Recipe: Dutch Oven Duck and Sausage Gumbo

Recipe: Dutch Oven Duck and Sausage Gumbo


For years, when I lived in the state of Mississippi along the big river, I had a deep-seated and glorious addiction to duck hunting. During waterfowl season, my idea of a good morning was to be somewhere in a flooded greentree reservoir, watching the sun come up to  brighten the eastern sky.

If you were lucky, you’d start to hear the whistling of wings…

by Leon Pantenburg

To say you’re going to make gumbo is more a statement of purpose than a firm declaration of  an established recipe. And I’m sure the basis of this recipe started out  somewhere. But over the years, I tweaked and adjusted the ingredients to fit my personal tastes. Since I love gumbo in any form or style (but hold the okra, please) I made it out of whatever meat I had the most of.

Squirrel makes a superb gumbo, and you could substitute it or rabbit  here if need be. This recipe will also work well with goose or chucker.

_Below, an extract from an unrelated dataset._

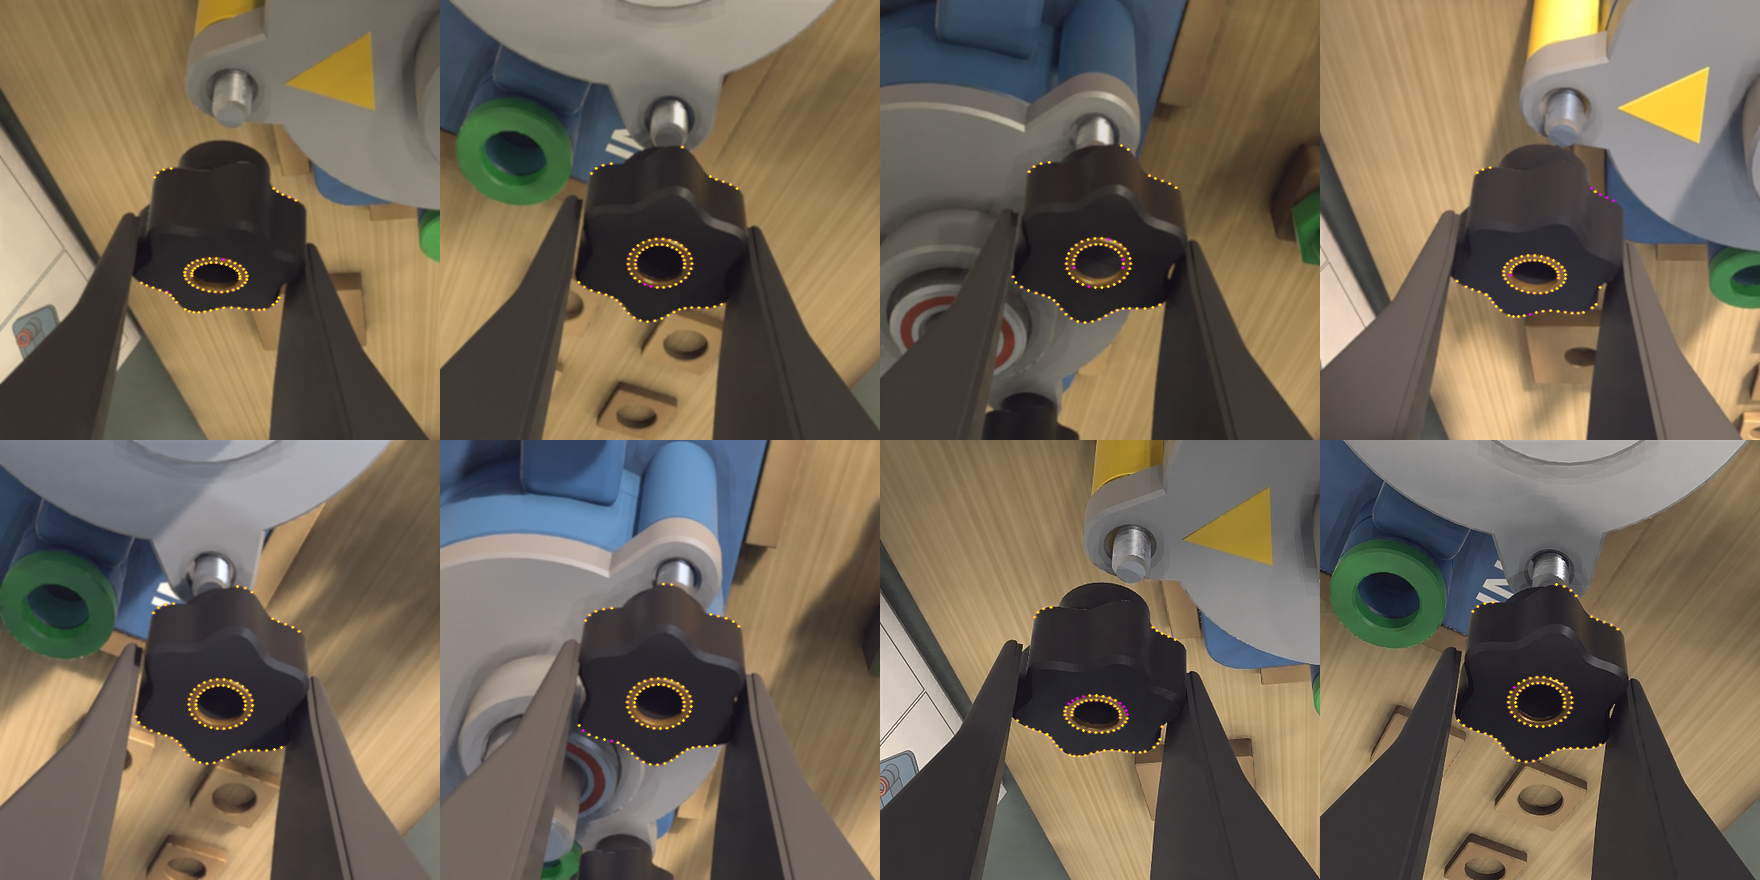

But the hands-down favorite with the adults in Boy Scout Troop 18 in Bend, OR was this recipe.  The last time I cooked it was for a group of  11 hungry adults at the end of a cold day outside.  Everyone ate at least seconds, and we still had
enough to feed a couple more people.

Duck and Sausage Gumbo

Duck hunting is challenging, but the rewards of a successful hunt include fine eating!

Ingredients:
2 lb. smoked sausage
1/2 c. strained bacon drippings
1 c. flour
6-8 ducks
4 Tbs. salt, divided
1 bay leaf
2 ribs celery
1 onion, quartered
2 c. chopped onion
2 c. chopped celery
2 c. chopped green pepper
1 ½  tsp. pepper
red pepper to taste
Tabasco to taste
cooked rice

Preparation:

Cut sausage into rounds and cook briefly to render grease. Drain. Make a dark roux with bacon drippings and flour. Boil ducks in about 4 quarts of water, seasoned with 1 Tablespoon salt, bay leaf, quartered celery and onion. Remove meat from bones and cut into bite-sized pieces. Reserve strained stock.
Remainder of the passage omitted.